2149 - Treatment inferred from mutations identified using massive parallel sequencing leads to clinical benefit in some heavily pretreated cancer patients


10 Oct 2016


Poster display


Aviad Zick


Annals of Oncology (2016) 27 (6): 15-42. 10.1093/annonc/mdw363


A. Zick1, T. Peretz1, M. Lotem2, A. Hubert2, D. Katz2, M. Temper2, Y. Rottenberg2, B. Uziely2, H. Nechushtan2, A. Meirovitz2, A. Sonnenblick2, E. Sapir2, D. Edelman2, Y. Goldberg2, A. Lossos3, S. Rosenberg3, I. Fried4, R. Finklstein5, E. Pikarsky5, H. Goldshmidt5

Author affiliations

  • 1 Oncology, Hadassah Ein Kerem, 91120 - Jerusalem/IL
  • 2 Oncology, Hadassah Ein Kerem, Jerusalem/IL
  • 3 Neuro-oncology, Hadassah Ein Kerem, Jerusalem/IL
  • 4 Pediatrics, Hadassah Ein Kerem, Jerusalem/IL
  • 5 Pathology, Hadassah Ein Kerem, Jerusalem/IL


Abstract 2149


Molecular portraits of numerous tumors have flooded oncologists with vast amounts of data. In parallel, effective inhibitors of central pathways have shown great clinical benefit. Together, this promises potential clinical benefit to otherwise end-stage cancer patients.


Here, we report a clinical service offering mutation detection of archived samples using the ion Ampliseq™ cancer panel coupled with clinical consultation. A multidisciplinary think tank consisting of cancer-biologists, genetic counselors, oncologists, and pathologists discussed 67 patient cases, taking into account the identified mutations, the case history and relevant literature.

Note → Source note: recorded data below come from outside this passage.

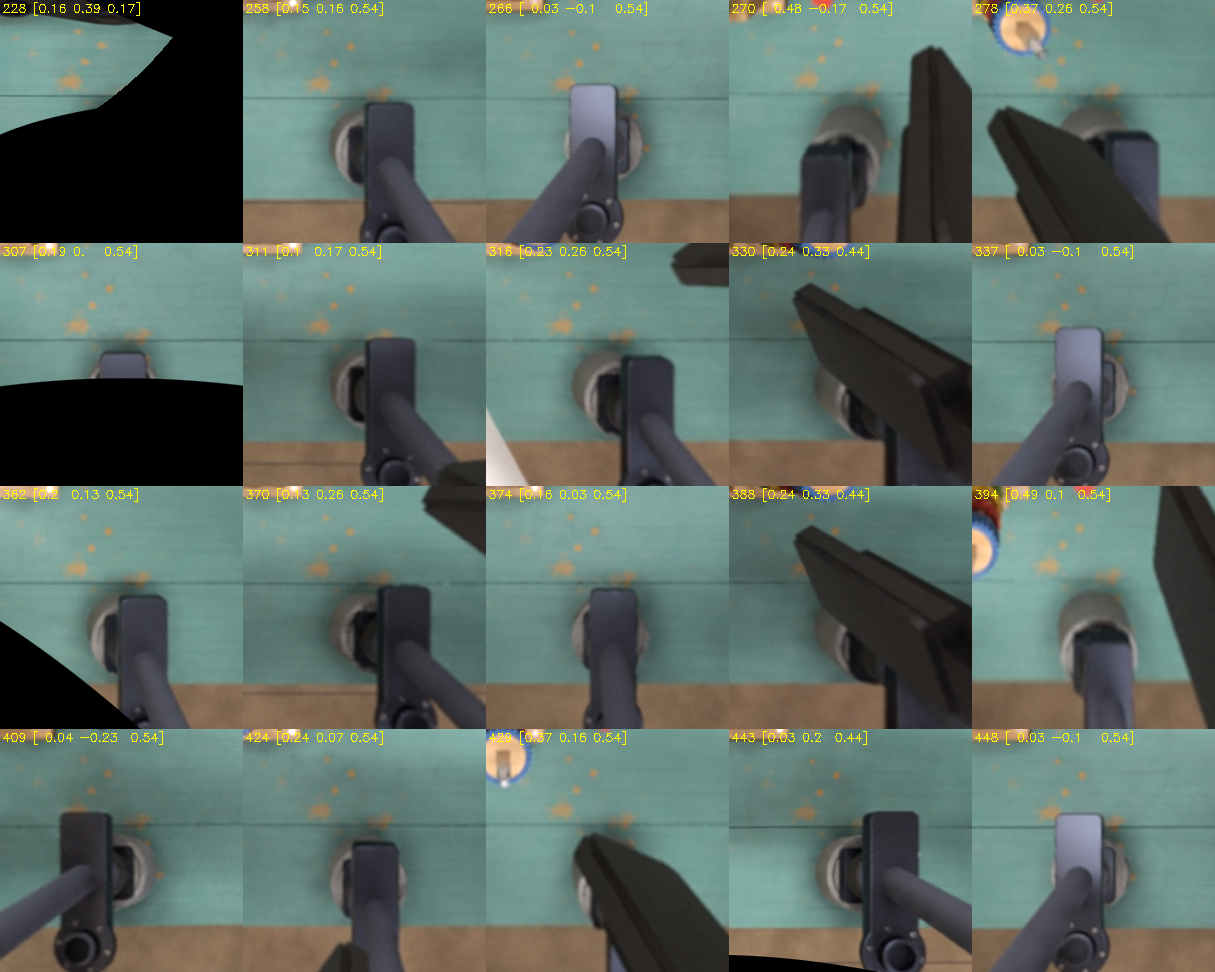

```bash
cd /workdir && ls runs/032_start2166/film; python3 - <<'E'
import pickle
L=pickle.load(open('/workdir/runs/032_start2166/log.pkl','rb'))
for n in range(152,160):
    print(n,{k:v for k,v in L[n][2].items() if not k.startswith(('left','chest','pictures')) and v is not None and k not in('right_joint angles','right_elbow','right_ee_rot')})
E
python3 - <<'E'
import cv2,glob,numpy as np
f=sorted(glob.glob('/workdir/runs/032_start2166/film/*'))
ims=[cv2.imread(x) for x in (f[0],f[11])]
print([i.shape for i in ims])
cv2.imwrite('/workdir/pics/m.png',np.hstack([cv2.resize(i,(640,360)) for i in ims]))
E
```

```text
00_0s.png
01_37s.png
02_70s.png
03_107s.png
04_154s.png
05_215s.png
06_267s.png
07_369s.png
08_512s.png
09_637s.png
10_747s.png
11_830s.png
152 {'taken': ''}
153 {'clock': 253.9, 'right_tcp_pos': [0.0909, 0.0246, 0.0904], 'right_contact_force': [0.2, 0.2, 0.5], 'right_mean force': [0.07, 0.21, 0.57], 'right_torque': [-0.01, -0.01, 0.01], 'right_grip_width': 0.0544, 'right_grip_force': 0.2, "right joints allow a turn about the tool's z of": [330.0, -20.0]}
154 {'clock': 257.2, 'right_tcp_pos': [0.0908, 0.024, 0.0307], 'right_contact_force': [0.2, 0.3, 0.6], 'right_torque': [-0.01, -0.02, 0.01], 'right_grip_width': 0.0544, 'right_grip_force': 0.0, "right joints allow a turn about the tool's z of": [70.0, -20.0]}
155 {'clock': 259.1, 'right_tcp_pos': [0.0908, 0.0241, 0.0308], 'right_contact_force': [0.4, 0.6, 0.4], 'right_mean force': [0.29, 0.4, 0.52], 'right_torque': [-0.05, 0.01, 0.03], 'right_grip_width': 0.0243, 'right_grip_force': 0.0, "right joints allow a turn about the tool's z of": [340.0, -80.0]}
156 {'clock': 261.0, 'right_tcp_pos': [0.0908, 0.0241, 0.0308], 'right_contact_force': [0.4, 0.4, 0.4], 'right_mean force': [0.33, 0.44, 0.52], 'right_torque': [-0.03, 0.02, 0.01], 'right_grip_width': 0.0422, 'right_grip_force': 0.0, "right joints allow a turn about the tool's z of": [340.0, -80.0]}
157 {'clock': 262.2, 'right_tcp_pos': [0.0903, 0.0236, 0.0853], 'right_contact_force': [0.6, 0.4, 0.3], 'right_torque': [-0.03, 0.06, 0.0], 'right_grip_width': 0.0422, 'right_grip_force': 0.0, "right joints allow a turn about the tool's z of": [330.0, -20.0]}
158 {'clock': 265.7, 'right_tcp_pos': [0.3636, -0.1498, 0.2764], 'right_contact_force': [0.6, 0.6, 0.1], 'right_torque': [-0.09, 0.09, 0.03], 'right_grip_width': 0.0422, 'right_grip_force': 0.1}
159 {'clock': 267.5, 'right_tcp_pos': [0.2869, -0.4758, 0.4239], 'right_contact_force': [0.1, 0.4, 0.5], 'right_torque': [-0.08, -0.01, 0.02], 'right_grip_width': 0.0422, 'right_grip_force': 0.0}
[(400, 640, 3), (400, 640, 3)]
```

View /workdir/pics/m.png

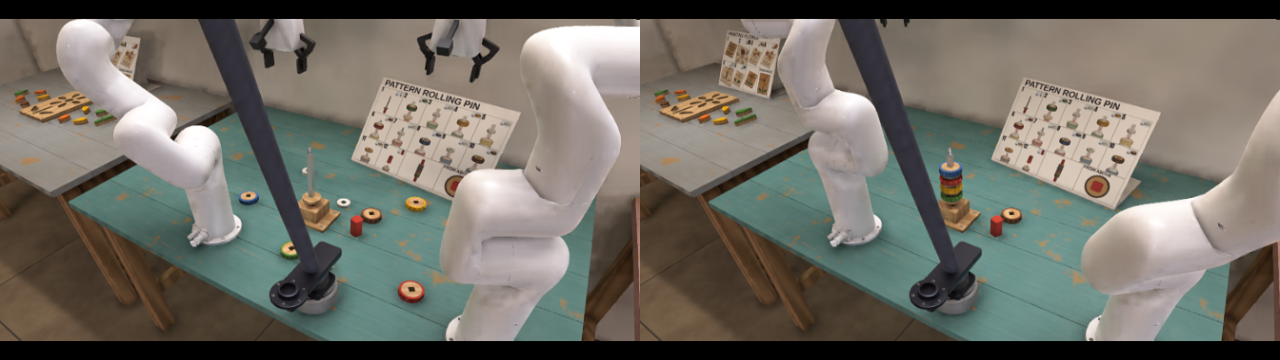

The team generated a treatment plan, targeting specific mutations, for 41 out of 64 cases. Three patients died before results were available. For 32 patients, the treating oncologists chose not to include the panel recommendation in the treatment plan for various reasons. Nine patients were treated as recommended by the panel, five with clinical benefit and four with disease progression.


This study suggests that routine use of massive parallel tumor sequencing is feasible and can judiciously affect treatment decisions when coupled with multidisciplinary team-based decision making. Administration of personally based therapies at an earlier stage of therapy, expansion of genetic alterations examined and increased availability of biological therapies may lead to further improvement in the clinical outcome of patients.

Clinical trial identification

Legal entity responsible for the study

Hadassah Medical Organization


Hadassah Medical Center


All authors have declared no conflicts of interest.